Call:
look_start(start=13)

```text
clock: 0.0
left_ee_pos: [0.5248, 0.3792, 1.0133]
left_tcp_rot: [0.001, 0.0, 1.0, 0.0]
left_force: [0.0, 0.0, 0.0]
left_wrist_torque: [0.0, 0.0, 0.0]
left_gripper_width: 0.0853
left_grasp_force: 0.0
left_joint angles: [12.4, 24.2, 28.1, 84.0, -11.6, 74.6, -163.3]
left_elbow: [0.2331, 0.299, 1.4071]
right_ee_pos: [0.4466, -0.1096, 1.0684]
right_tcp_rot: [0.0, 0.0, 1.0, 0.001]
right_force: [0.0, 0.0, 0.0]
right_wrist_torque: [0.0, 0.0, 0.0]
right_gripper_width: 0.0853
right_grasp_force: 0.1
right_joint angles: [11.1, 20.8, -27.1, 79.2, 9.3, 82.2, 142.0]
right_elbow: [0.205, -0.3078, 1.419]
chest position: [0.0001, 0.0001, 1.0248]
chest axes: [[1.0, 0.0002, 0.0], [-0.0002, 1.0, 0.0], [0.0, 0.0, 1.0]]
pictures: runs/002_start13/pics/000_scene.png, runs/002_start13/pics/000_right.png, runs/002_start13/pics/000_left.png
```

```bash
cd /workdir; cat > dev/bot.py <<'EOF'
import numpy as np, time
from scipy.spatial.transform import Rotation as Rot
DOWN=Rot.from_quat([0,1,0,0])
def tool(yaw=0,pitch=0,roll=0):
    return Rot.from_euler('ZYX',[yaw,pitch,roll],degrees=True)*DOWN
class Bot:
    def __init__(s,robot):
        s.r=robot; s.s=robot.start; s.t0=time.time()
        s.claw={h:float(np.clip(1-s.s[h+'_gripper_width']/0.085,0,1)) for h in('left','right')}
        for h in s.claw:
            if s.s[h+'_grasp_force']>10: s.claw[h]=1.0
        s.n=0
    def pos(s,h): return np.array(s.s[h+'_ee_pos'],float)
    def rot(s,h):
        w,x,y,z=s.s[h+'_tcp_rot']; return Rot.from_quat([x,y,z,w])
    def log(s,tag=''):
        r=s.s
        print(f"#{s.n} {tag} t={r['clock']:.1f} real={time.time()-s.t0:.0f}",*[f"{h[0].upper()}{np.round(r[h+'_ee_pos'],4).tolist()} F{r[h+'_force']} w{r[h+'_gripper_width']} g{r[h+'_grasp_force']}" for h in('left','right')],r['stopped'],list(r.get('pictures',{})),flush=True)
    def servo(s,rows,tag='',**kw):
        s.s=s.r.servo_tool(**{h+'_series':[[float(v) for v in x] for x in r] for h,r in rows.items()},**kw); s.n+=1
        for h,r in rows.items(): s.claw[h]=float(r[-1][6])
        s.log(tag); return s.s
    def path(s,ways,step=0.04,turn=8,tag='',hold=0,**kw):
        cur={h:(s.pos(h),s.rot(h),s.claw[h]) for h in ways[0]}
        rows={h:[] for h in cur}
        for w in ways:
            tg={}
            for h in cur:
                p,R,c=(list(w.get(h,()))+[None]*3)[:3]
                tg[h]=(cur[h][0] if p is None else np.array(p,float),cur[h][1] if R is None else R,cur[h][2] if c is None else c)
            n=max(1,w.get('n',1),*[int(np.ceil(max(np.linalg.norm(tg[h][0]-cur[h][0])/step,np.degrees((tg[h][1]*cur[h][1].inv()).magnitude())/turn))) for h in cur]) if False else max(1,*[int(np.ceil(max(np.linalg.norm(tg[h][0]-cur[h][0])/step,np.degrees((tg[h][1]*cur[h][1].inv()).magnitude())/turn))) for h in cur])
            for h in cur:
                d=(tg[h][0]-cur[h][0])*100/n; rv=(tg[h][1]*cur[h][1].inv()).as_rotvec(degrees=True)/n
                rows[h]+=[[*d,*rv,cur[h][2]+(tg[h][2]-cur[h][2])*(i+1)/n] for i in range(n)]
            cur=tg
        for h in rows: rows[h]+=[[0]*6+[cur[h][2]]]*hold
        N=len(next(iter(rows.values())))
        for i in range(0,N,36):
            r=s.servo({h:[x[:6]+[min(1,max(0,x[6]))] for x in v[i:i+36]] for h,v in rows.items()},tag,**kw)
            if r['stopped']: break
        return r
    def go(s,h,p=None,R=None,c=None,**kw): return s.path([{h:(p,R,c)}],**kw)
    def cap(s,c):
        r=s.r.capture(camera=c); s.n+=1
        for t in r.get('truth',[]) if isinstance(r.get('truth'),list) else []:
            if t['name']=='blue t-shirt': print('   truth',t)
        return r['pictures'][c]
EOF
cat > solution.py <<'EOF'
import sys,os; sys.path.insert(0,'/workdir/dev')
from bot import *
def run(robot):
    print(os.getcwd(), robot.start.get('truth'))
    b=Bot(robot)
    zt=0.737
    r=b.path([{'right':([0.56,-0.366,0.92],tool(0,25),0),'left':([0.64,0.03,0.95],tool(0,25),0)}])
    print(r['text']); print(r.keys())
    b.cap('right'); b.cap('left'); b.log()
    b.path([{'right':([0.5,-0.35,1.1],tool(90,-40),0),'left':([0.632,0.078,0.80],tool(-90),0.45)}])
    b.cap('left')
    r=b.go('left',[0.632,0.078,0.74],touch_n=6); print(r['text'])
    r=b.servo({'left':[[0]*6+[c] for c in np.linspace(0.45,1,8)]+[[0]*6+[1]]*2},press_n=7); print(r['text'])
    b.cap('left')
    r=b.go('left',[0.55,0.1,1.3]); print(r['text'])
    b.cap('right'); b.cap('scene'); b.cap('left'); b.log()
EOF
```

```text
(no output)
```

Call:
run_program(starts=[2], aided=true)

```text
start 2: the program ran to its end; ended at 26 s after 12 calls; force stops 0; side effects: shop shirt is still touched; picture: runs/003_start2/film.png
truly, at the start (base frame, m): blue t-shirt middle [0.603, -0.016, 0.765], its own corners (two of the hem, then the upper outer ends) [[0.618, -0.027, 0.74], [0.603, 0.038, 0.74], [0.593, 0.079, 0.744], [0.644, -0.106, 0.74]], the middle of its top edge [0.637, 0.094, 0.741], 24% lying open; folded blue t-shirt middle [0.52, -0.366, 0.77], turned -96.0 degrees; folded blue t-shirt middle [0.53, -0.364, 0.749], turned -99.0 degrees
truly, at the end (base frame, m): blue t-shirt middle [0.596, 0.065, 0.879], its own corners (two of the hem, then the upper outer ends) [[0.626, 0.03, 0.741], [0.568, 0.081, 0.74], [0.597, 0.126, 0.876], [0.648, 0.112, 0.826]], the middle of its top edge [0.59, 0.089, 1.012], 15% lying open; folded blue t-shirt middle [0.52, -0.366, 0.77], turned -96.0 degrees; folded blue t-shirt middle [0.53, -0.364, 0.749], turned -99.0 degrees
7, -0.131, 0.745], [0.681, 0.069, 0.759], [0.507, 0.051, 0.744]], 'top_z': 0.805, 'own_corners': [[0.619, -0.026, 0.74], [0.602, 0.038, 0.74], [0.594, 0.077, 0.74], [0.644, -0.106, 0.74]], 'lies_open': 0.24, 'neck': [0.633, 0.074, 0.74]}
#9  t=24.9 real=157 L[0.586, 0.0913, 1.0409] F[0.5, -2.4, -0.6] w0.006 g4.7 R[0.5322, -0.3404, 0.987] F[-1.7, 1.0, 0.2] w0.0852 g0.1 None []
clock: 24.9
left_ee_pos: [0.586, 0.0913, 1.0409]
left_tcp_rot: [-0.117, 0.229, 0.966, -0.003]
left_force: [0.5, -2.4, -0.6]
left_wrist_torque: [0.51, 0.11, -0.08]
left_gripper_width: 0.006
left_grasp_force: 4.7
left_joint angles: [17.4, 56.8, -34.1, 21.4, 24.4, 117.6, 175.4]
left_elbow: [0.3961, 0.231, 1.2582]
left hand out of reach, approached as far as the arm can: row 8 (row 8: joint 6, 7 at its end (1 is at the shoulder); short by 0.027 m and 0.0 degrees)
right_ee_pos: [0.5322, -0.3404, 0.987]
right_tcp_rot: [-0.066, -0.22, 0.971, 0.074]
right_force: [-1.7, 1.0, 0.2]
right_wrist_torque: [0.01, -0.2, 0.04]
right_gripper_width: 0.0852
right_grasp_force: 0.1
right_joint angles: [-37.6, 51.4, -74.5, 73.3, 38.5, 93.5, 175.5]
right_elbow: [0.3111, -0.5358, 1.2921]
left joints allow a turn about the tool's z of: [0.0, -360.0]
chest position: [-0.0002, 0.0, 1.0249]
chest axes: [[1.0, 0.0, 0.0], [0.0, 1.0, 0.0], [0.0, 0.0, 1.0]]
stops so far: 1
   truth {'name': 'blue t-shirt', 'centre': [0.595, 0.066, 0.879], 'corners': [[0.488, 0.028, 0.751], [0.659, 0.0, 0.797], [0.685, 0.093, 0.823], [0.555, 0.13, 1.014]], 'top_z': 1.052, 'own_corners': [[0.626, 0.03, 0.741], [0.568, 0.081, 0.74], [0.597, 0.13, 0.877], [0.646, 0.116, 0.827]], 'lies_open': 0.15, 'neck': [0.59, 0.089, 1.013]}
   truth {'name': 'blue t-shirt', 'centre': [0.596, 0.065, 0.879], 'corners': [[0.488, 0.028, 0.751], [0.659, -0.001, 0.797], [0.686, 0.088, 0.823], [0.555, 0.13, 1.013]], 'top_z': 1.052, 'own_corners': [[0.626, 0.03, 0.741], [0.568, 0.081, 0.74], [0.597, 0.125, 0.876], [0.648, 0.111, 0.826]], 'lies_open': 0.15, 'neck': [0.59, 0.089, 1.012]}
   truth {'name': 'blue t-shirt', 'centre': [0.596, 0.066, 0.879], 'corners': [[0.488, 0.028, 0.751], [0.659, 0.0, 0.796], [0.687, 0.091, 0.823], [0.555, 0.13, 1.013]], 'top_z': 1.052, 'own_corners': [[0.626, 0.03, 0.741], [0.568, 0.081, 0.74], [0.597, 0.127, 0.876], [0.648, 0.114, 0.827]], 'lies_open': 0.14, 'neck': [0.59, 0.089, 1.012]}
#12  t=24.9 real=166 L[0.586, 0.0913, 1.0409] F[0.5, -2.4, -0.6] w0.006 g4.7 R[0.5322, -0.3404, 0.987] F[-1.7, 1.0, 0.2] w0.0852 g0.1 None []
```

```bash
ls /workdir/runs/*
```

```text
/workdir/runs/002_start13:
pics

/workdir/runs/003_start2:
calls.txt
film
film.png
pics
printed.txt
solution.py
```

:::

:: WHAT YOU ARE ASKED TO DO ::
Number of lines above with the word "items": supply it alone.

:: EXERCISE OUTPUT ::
3